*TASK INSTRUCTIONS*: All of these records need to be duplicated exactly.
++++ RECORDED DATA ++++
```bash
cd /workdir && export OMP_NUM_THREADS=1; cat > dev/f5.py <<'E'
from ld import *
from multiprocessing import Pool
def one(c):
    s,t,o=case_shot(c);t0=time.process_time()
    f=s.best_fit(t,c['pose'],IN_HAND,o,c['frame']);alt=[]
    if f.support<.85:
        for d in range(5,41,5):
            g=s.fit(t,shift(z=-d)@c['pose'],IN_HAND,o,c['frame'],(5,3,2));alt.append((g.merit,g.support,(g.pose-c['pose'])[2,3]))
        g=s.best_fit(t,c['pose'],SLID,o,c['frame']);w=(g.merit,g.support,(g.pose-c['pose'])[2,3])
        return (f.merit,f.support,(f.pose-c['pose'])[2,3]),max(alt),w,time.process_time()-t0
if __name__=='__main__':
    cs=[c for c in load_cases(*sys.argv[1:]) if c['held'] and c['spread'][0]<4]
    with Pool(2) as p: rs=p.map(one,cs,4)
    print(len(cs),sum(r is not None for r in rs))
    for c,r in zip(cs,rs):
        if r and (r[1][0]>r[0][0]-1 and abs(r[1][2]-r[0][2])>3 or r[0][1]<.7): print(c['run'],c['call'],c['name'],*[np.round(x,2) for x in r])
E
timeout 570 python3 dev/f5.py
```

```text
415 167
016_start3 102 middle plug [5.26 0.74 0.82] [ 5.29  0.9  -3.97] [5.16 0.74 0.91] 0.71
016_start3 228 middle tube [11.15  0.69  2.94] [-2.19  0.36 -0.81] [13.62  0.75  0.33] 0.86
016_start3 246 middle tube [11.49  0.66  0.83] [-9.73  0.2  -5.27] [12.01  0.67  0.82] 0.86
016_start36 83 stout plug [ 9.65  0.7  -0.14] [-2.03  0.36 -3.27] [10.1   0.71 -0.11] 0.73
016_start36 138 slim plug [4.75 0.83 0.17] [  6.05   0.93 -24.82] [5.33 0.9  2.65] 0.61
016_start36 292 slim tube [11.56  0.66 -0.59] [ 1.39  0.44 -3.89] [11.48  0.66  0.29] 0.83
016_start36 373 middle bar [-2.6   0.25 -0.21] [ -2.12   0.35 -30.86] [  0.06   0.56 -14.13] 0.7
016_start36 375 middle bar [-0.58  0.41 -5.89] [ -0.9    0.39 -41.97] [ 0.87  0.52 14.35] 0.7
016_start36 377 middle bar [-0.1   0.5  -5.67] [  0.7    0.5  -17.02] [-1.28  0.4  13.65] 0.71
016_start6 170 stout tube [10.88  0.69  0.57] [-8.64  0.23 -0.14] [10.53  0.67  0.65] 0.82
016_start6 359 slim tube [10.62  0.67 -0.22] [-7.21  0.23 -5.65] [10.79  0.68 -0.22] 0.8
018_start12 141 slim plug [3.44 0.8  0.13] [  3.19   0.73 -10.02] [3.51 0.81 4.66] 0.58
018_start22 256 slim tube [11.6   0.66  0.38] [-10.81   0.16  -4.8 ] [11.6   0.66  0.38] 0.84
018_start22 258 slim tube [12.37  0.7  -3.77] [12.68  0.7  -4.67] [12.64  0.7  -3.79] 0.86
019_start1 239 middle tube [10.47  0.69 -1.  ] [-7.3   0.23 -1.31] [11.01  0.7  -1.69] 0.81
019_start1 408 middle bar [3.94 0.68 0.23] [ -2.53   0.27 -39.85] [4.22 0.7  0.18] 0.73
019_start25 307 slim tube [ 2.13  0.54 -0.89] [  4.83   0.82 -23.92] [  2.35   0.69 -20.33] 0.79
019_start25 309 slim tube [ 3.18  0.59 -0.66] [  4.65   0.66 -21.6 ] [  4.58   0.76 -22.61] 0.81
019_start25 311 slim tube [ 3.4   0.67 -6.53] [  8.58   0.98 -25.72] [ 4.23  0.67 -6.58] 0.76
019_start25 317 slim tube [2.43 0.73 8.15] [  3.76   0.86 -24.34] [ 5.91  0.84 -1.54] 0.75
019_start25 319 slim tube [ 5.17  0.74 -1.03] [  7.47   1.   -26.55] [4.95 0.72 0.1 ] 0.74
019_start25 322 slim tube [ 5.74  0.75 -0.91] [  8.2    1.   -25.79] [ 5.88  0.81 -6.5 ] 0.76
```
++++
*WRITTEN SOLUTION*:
```bash
cd /workdir && export OMP_NUM_THREADS=1; cat > dev/f5.py <<'E'
from ld import *
from multiprocessing import Pool
def one(c):
    s,t,o=case_shot(c);t0=time.process_time()
    f=s.best_fit(t,c['pose'],IN_HAND,o,c['frame']);alt=[]
    if f.support<.85:
        for d in range(5,41,5):
            g=s.fit(t,shift(z=-d)@c['pose'],IN_HAND,o,c['frame'],(5,3,2));alt.append((g.merit,g.support,(g.pose-c['pose'])[2,3]))
        g=s.best_fit(t,c['pose'],SLID,o,c['frame']);w=(g.merit,g.support,(g.pose-c['pose'])[2,3])
        return (f.merit,f.support,(f.pose-c['pose'])[2,3]),max(alt),w,time.process_time()-t0
if __name__=='__main__':
    cs=[c for c in load_cases(*sys.argv[1:]) if c['held'] and c['spread'][0]<4]
    with Pool(2) as p: rs=p.map(one,cs,4)
    print(len(cs),sum(r is not None for r in rs))
    for c,r in zip(cs,rs):
        if r and (r[1][0]>r[0][0]-1 and abs(r[1][2]-r[0][2])>3 or r[0][1]<.7): print(c['run'],c['call'],c['name'],*[np.round(x,2) for x in r])
E
timeout 570 python3 dev/f5.py
```

```text
415 167
016_start3 102 middle plug [5.26 0.74 0.82] [ 5.29  0.9  -3.97] [5.16 0.74 0.91] 0.71
016_start3 228 middle tube [11.15  0.69  2.94] [-2.19  0.36 -0.81] [13.62  0.75  0.33] 0.86
016_start3 246 middle tube [11.49  0.66  0.83] [-9.73  0.2  -5.27] [12.01  0.67  0.82] 0.86
016_start36 83 stout plug [ 9.65  0.7  -0.14] [-2.03  0.36 -3.27] [10.1   0.71 -0.11] 0.73
016_start36 138 slim plug [4.75 0.83 0.17] [  6.05   0.93 -24.82] [5.33 0.9  2.65] 0.61
016_start36 292 slim tube [11.56  0.66 -0.59] [ 1.39  0.44 -3.89] [11.48  0.66  0.29] 0.83
016_start36 373 middle bar [-2.6   0.25 -0.21] [ -2.12   0.35 -30.86] [  0.06   0.56 -14.13] 0.7
016_start36 375 middle bar [-0.58  0.41 -5.89] [ -0.9    0.39 -41.97] [ 0.87  0.52 14.35] 0.7
016_start36 377 middle bar [-0.1   0.5  -5.67] [  0.7    0.5  -17.02] [-1.28  0.4  13.65] 0.71
016_start6 170 stout tube [10.88  0.69  0.57] [-8.64  0.23 -0.14] [10.53  0.67  0.65] 0.82
016_start6 359 slim tube [10.62  0.67 -0.22] [-7.21  0.23 -5.65] [10.79  0.68 -0.22] 0.8
018_start12 141 slim plug [3.44 0.8  0.13] [  3.19   0.73 -10.02] [3.51 0.81 4.66] 0.58
018_start22 256 slim tube [11.6   0.66  0.38] [-10.81   0.16  -4.8 ] [11.6   0.66  0.38] 0.84
018_start22 258 slim tube [12.37  0.7  -3.77] [12.68  0.7  -4.67] [12.64  0.7  -3.79] 0.86
019_start1 239 middle tube [10.47  0.69 -1.  ] [-7.3   0.23 -1.31] [11.01  0.7  -1.69] 0.81
019_start1 408 middle bar [3.94 0.68 0.23] [ -2.53   0.27 -39.85] [4.22 0.7  0.18] 0.73
019_start25 307 slim tube [ 2.13  0.54 -0.89] [  4.83   0.82 -23.92] [  2.35   0.69 -20.33] 0.79
019_start25 309 slim tube [ 3.18  0.59 -0.66] [  4.65   0.66 -21.6 ] [  4.58   0.76 -22.61] 0.81
019_start25 311 slim tube [ 3.4   0.67 -6.53] [  8.58   0.98 -25.72] [ 4.23  0.67 -6.58] 0.76
019_start25 317 slim tube [2.43 0.73 8.15] [  3.76   0.86 -24.34] [ 5.91  0.84 -1.54] 0.75
019_start25 319 slim tube [ 5.17  0.74 -1.03] [  7.47   1.   -26.55] [4.95 0.72 0.1 ] 0.74
019_start25 322 slim tube [ 5.74  0.75 -0.91] [  8.2    1.   -25.79] [ 5.88  0.81 -6.5 ] 0.76
```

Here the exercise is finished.